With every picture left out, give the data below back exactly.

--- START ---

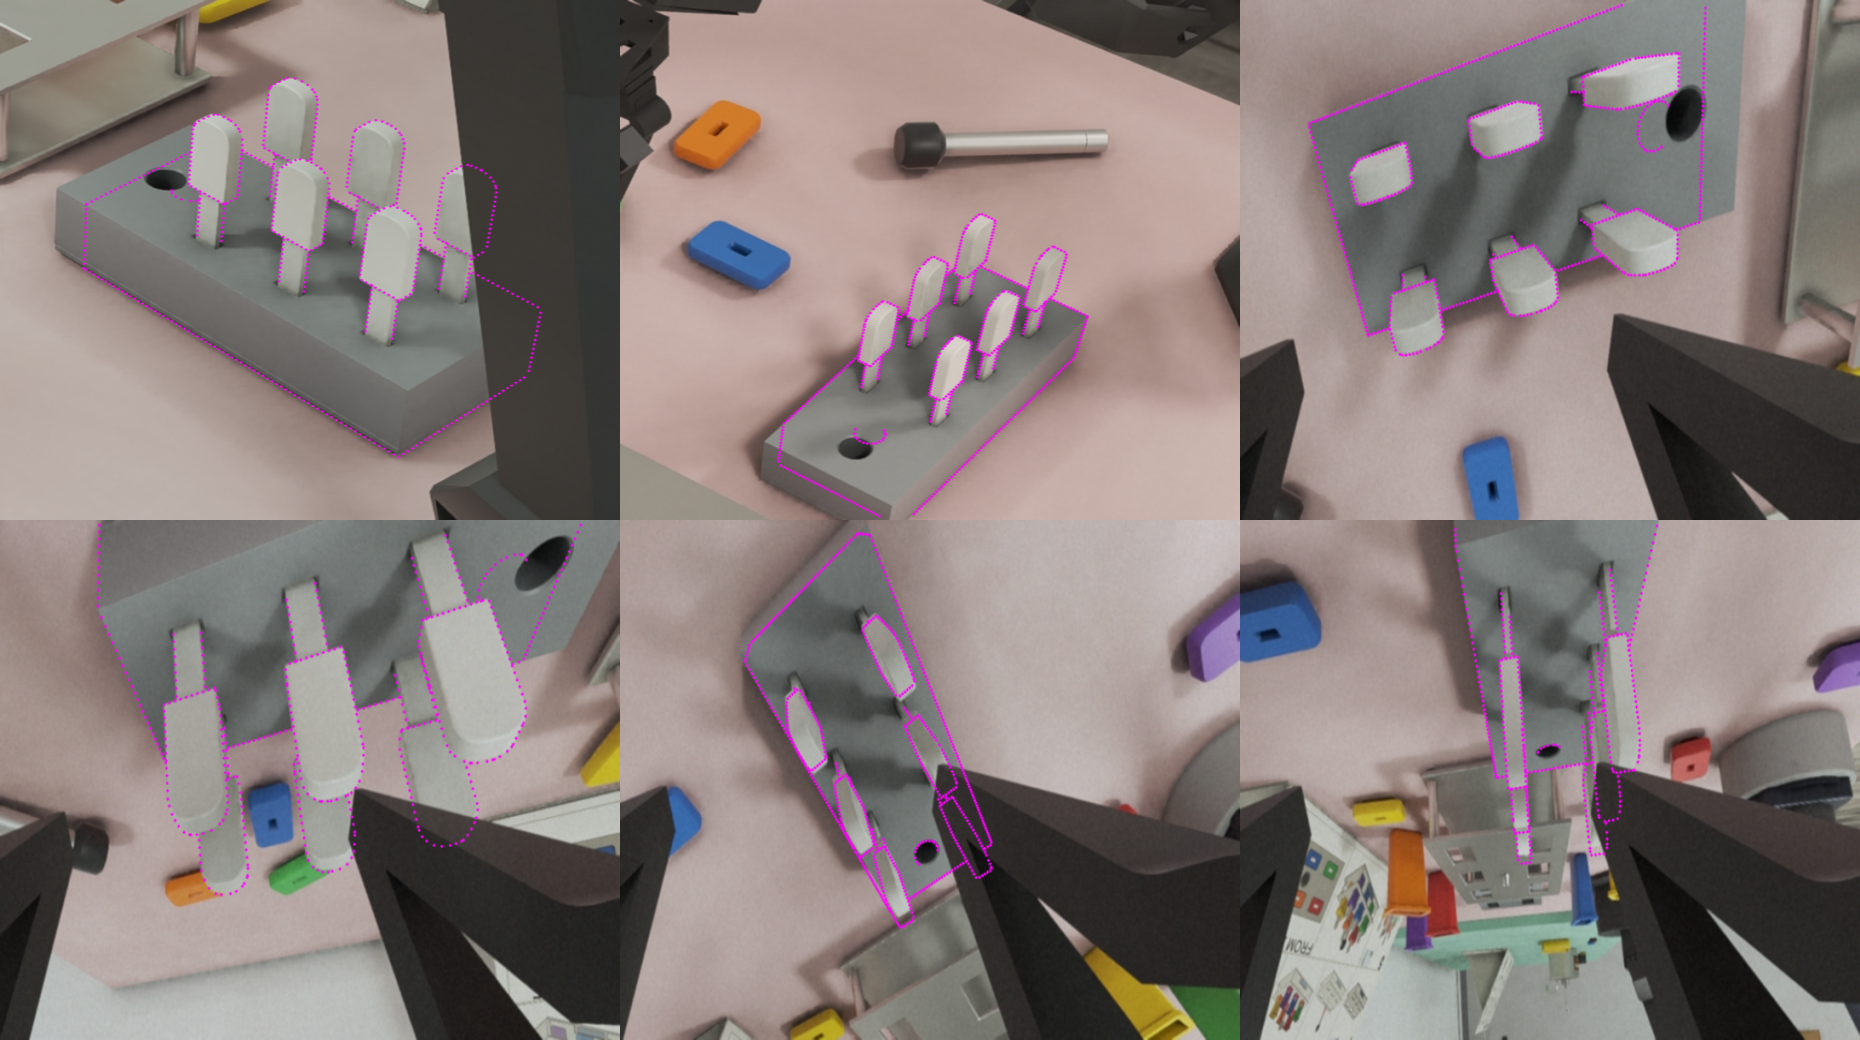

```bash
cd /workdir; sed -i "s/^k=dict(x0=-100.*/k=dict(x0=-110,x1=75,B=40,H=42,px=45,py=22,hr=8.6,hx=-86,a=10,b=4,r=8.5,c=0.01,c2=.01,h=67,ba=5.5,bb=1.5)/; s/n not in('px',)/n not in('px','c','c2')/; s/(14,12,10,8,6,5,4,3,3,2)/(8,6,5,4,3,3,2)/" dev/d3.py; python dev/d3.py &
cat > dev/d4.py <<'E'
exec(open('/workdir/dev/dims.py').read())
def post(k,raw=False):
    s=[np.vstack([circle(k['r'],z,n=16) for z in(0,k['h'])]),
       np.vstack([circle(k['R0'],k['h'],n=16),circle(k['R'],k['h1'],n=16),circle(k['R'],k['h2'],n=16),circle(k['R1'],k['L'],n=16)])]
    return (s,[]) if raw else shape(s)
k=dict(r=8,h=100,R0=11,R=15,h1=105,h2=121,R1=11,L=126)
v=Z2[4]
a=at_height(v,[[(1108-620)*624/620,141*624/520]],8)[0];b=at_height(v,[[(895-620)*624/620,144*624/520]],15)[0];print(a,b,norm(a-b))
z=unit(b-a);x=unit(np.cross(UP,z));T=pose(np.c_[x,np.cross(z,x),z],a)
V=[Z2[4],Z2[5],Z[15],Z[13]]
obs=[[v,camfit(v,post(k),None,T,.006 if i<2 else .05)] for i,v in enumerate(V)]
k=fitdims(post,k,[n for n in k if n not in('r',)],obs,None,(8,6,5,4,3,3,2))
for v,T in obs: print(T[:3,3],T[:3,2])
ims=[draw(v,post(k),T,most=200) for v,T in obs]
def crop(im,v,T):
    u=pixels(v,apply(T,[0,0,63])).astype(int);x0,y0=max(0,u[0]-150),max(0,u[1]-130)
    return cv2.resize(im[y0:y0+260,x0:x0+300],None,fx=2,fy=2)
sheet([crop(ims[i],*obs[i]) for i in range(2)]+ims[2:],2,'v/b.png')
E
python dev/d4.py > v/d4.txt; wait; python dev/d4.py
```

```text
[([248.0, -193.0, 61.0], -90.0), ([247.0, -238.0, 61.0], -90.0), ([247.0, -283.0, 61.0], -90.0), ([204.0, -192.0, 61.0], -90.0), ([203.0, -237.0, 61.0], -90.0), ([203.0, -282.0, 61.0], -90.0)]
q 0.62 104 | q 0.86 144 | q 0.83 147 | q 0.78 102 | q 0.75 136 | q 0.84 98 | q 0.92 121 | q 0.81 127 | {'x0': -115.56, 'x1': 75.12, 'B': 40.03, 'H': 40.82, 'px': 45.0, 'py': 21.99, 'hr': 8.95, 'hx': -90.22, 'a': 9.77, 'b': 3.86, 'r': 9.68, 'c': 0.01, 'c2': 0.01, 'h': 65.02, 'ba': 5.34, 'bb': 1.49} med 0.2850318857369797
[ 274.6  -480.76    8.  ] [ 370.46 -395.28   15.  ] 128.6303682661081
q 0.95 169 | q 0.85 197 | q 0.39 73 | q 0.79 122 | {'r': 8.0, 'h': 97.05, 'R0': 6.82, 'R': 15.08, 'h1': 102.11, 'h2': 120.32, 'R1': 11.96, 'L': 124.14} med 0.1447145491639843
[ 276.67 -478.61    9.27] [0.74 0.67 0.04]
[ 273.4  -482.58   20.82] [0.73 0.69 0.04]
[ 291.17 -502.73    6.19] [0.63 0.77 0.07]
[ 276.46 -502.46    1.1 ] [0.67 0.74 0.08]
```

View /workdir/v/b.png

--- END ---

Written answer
```bash
cd /workdir; sed -i "s/^k=dict(x0=-100.*/k=dict(x0=-110,x1=75,B=40,H=42,px=45,py=22,hr=8.6,hx=-86,a=10,b=4,r=8.5,c=0.01,c2=.01,h=67,ba=5.5,bb=1.5)/; s/n not in('px',)/n not in('px','c','c2')/; s/(14,12,10,8,6,5,4,3,3,2)/(8,6,5,4,3,3,2)/" dev/d3.py; python dev/d3.py &
cat > dev/d4.py <<'E'
exec(open('/workdir/dev/dims.py').read())
def post(k,raw=False):
    s=[np.vstack([circle(k['r'],z,n=16) for z in(0,k['h'])]),
       np.vstack([circle(k['R0'],k['h'],n=16),circle(k['R'],k['h1'],n=16),circle(k['R'],k['h2'],n=16),circle(k['R1'],k['L'],n=16)])]
    return (s,[]) if raw else shape(s)
k=dict(r=8,h=100,R0=11,R=15,h1=105,h2=121,R1=11,L=126)
v=Z2[4]
a=at_height(v,[[(1108-620)*624/620,141*624/520]],8)[0];b=at_height(v,[[(895-620)*624/620,144*624/520]],15)[0];print(a,b,norm(a-b))
z=unit(b-a);x=unit(np.cross(UP,z));T=pose(np.c_[x,np.cross(z,x),z],a)
V=[Z2[4],Z2[5],Z[15],Z[13]]
obs=[[v,camfit(v,post(k),None,T,.006 if i<2 else .05)] for i,v in enumerate(V)]
k=fitdims(post,k,[n for n in k if n not in('r',)],obs,None,(8,6,5,4,3,3,2))
for v,T in obs: print(T[:3,3],T[:3,2])
ims=[draw(v,post(k),T,most=200) for v,T in obs]
def crop(im,v,T):
    u=pixels(v,apply(T,[0,0,63])).astype(int);x0,y0=max(0,u[0]-150),max(0,u[1]-130)
    return cv2.resize(im[y0:y0+260,x0:x0+300],None,fx=2,fy=2)
sheet([crop(ims[i],*obs[i]) for i in range(2)]+ims[2:],2,'v/b.png')
E
python dev/d4.py > v/d4.txt; wait; python dev/d4.py
```

```text
[([248.0, -193.0, 61.0], -90.0), ([247.0, -238.0, 61.0], -90.0), ([247.0, -283.0, 61.0], -90.0), ([204.0, -192.0, 61.0], -90.0), ([203.0, -237.0, 61.0], -90.0), ([203.0, -282.0, 61.0], -90.0)]
q 0.62 104 | q 0.86 144 | q 0.83 147 | q 0.78 102 | q 0.75 136 | q 0.84 98 | q 0.92 121 | q 0.81 127 | {'x0': -115.56, 'x1': 75.12, 'B': 40.03, 'H': 40.82, 'px': 45.0, 'py': 21.99, 'hr': 8.95, 'hx': -90.22, 'a': 9.77, 'b': 3.86, 'r': 9.68, 'c': 0.01, 'c2': 0.01, 'h': 65.02, 'ba': 5.34, 'bb': 1.49} med 0.2850318857369797
[ 274.6  -480.76    8.  ] [ 370.46 -395.28   15.  ] 128.6303682661081
q 0.95 169 | q 0.85 197 | q 0.39 73 | q 0.79 122 | {'r': 8.0, 'h': 97.05, 'R0': 6.82, 'R': 15.08, 'h1': 102.11, 'h2': 120.32, 'R1': 11.96, 'L': 124.14} med 0.1447145491639843
[ 276.67 -478.61    9.27] [0.74 0.67 0.04]
[ 273.4  -482.58   20.82] [0.73 0.69 0.04]
[ 291.17 -502.73    6.19] [0.63 0.77 0.07]
[ 276.46 -502.46    1.1 ] [0.67 0.74 0.08]
```

View /workdir/v/b.png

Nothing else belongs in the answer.